Mary sat down on a foot-stool which he drew to the side of his chair and turned a smiling face to him as she said, "Often in the heavens I see sights more beautiful than words can tell. Look you now, just over there where the clouds bank low behind the olive tops. Dost thou not see fleecy lambs playing on hillsides of ruddy lilies! And over where the mountain casts its purple line across the far-off pink—see thou the pile of marble palaces wrought in such beauty as even Solomon hath not conceived? And canst thou not see rosy chariots driving from the west, the banners of the horsemen streaming and their red and burnished hair reaching into endless tresses? But look you yonder!" and she pointed toward a bank of moving clouds. "There are such beautiful clouds as angel wings are made of, and is not that a distant shore across the sky?"

"Yea," he answered, "and snowy mountains bearing snowy cedars."

"A path of light doth open up between thy snowy mountains," and she leaned eagerly forward.

"Maybe the Golden Gates of the New Jerusalem that lieth four square are opening, if thou hast eyes to see."

"Yea—I see! The clouds are turning into a throng of children—countless children. With snowy robes are they wrapped. Their arms are wings of feathery softness, and white and shining hair doth blow across their faces! Aye—how beautiful, and a golden glow shines over them. Stay! Children, stay!" and Mary pressed her hands together and leaned out across the parapet.

"They are passing," he said, watching Mary.

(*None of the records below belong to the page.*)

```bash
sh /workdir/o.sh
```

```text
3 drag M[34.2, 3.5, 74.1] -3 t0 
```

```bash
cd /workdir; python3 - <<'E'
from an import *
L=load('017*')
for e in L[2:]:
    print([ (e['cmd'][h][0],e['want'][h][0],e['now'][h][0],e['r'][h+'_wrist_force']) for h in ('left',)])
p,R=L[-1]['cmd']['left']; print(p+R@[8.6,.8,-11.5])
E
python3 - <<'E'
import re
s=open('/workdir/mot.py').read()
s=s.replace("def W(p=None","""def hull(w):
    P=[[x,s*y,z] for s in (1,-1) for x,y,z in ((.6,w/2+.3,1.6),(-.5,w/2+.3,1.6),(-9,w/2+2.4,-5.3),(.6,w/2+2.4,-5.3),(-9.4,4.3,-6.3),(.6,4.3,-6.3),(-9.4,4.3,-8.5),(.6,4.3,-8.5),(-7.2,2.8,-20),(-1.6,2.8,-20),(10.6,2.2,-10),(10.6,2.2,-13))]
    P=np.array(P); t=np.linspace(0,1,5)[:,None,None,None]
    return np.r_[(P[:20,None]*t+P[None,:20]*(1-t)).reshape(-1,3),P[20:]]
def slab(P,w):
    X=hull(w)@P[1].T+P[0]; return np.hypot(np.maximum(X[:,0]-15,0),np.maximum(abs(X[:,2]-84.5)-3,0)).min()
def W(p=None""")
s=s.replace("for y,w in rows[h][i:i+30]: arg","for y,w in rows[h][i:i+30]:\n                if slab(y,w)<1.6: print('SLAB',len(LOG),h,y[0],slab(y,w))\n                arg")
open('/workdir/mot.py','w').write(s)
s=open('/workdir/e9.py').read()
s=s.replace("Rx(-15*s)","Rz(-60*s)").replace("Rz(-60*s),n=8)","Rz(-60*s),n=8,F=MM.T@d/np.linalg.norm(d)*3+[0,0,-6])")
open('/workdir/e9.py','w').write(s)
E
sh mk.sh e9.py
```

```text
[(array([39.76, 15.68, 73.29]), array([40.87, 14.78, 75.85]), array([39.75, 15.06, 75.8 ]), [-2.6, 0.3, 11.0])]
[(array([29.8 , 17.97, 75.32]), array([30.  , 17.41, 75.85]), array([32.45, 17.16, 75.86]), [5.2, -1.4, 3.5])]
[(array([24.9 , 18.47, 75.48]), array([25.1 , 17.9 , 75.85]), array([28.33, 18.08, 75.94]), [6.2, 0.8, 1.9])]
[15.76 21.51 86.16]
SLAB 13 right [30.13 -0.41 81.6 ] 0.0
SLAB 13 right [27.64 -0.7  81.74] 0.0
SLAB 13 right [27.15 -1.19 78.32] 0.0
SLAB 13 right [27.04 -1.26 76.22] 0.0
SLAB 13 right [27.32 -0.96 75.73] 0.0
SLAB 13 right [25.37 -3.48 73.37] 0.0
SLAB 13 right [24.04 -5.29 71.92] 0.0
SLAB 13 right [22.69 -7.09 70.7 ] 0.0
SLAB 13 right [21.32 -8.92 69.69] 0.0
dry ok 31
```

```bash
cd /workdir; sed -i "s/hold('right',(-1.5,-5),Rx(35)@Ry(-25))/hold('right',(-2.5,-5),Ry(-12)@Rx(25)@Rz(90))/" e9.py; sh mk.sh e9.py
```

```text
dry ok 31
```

"Yea, they are passing into the forest of snow and the sea of gold.
But oh, my Master, when hath eye seen a more beautiful sight?"

"Listen!" and he took her hand in his. "There is music for the passing footsteps of thy white and shining children."

Together they listened when, over hills and valleys there came, breathing on the silent air, the thousand throated choir of the Levites chanting in the Temple. As the music came to them, sometimes far and faint and sometimes like a fresh wave on a rising tide, it seemed to bear them away from the world and themselves, save as they were held together by the touch of hands. As the gray of twilight veiled the lowlands, the red fires of booth-dwellers shone out like vivid jewels scattered in irregular pattern, and when darkness had fallen the music ceased.

"My mystery," Mary said softly to herself.